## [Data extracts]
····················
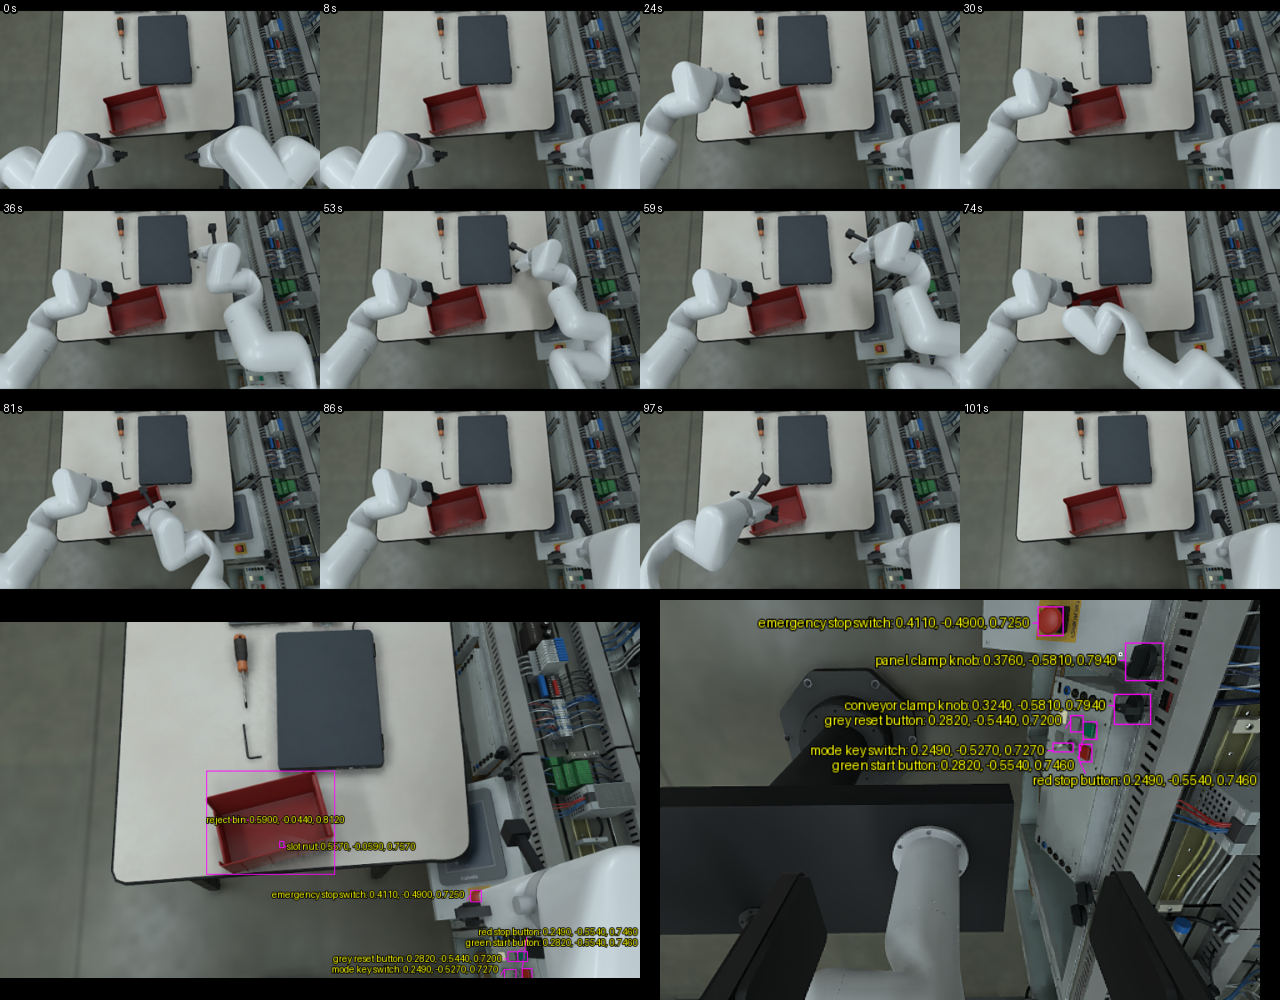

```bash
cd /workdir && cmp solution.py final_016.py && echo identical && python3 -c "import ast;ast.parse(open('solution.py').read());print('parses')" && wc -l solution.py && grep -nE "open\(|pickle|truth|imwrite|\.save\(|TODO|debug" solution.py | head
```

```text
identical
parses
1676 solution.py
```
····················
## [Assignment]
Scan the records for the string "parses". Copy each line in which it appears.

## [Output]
cd /workdir && cmp solution.py final_016.py && echo identical && python3 -c "import ast;ast.parse(open('solution.py').read());print('parses')" && wc -l solution.py && grep -nE "open\(|pickle|truth|imwrite|\.save\(|TODO|debug" solution.py | head
parses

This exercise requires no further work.